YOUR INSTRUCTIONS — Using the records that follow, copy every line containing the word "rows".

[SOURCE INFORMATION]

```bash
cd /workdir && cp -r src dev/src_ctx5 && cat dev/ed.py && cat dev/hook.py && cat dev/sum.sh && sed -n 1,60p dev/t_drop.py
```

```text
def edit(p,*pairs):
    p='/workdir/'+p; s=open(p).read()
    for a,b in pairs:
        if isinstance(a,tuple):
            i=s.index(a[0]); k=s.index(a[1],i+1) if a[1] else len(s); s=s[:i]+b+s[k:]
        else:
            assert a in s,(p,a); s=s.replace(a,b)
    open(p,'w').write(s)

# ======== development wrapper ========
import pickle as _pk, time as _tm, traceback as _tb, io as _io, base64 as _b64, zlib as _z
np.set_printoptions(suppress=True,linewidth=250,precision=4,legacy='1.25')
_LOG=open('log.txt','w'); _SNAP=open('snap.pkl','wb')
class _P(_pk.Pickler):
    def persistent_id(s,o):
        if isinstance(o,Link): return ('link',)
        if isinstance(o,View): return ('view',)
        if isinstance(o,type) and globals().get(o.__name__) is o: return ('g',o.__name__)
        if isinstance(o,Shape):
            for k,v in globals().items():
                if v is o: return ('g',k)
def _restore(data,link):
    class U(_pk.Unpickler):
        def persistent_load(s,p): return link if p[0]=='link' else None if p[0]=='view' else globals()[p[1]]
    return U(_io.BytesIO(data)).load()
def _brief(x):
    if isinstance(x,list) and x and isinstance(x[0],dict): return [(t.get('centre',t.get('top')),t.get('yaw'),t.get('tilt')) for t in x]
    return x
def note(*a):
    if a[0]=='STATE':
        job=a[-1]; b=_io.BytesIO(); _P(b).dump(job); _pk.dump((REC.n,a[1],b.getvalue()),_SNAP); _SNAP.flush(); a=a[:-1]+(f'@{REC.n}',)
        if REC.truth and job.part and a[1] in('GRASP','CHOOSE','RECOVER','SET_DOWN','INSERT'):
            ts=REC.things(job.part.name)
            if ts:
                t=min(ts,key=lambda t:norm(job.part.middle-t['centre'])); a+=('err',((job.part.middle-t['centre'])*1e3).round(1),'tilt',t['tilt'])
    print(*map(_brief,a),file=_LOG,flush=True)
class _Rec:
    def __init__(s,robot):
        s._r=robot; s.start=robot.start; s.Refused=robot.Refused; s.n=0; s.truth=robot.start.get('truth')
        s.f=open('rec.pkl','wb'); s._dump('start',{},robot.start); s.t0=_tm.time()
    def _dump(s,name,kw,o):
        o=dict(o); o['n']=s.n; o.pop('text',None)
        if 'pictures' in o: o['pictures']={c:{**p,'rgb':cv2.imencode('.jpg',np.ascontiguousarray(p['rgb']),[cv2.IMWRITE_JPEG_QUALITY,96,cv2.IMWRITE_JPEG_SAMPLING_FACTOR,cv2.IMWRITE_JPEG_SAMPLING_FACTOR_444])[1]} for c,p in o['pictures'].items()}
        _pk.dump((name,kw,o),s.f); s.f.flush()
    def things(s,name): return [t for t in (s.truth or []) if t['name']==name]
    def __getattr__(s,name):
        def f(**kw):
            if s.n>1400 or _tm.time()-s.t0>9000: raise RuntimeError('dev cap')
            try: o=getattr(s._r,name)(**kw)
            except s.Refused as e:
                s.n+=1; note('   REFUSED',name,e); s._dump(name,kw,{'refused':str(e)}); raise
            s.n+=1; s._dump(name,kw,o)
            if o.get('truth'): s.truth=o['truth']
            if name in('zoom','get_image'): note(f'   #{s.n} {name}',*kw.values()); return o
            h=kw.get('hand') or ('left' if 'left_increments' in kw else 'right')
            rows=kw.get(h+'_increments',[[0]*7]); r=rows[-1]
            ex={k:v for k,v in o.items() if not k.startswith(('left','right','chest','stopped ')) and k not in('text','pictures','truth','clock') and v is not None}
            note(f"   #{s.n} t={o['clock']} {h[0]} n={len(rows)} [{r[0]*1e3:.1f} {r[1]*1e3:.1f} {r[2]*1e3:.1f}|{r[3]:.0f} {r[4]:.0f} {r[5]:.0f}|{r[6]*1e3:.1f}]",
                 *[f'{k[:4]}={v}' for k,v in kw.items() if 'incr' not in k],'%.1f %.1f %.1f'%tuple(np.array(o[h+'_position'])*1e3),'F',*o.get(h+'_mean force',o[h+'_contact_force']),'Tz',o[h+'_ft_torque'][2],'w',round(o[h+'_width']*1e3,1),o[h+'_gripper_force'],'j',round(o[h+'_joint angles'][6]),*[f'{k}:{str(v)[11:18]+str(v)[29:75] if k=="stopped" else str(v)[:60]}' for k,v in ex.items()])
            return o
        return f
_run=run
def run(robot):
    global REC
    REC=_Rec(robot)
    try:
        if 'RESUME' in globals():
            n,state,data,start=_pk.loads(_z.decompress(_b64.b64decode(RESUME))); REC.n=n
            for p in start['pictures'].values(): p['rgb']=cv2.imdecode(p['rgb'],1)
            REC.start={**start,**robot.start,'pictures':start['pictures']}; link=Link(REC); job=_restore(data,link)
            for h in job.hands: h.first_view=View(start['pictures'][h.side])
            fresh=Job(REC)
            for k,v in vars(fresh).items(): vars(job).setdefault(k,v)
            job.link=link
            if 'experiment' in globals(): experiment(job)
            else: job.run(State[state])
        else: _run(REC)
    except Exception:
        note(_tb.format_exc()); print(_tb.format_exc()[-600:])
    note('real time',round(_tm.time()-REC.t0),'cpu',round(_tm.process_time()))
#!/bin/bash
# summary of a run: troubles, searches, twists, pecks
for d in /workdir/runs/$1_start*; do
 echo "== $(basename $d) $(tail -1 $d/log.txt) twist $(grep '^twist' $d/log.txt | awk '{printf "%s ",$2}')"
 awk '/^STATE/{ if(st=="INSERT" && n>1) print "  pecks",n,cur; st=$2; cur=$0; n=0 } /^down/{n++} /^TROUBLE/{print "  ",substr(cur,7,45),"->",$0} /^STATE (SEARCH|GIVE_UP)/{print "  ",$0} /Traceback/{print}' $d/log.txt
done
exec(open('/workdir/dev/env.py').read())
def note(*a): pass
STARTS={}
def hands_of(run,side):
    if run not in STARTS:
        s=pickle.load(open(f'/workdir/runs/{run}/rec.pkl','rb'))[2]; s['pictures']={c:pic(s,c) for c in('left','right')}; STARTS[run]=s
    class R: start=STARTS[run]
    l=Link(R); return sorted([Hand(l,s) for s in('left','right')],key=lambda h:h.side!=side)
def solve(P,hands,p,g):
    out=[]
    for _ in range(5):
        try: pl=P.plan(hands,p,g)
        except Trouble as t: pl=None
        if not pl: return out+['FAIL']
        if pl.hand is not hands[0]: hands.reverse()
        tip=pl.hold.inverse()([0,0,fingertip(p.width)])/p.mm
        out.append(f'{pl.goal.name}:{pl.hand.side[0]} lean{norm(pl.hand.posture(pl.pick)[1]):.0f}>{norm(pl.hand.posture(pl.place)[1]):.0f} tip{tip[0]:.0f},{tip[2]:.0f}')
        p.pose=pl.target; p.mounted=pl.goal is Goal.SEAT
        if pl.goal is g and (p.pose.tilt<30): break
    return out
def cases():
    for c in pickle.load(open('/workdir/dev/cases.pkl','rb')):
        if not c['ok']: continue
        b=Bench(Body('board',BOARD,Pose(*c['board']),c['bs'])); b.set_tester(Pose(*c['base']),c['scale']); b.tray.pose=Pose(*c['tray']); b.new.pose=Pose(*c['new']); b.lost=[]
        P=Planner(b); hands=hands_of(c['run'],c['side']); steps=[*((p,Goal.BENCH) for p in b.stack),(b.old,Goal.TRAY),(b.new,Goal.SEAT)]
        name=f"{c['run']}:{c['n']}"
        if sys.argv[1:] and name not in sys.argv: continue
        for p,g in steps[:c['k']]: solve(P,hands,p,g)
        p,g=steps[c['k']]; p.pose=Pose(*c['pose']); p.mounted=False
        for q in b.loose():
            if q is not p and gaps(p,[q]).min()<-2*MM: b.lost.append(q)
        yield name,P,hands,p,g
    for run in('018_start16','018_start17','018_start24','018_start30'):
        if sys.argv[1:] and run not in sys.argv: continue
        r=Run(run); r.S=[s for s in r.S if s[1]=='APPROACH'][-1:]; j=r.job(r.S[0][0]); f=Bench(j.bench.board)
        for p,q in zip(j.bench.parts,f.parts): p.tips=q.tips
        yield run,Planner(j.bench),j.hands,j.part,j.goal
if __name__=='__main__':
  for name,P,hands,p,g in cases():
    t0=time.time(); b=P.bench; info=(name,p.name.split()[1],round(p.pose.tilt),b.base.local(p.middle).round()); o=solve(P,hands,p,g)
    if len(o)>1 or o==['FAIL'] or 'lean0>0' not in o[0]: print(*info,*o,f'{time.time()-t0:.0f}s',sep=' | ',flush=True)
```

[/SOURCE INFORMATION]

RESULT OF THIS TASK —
            rows=kw.get(h+'_increments',[[0]*7]); r=rows[-1]
            note(f"   #{s.n} t={o['clock']} {h[0]} n={len(rows)} [{r[0]*1e3:.1f} {r[1]*1e3:.1f} {r[2]*1e3:.1f}|{r[3]:.0f} {r[4]:.0f} {r[5]:.0f}|{r[6]*1e3:.1f}]",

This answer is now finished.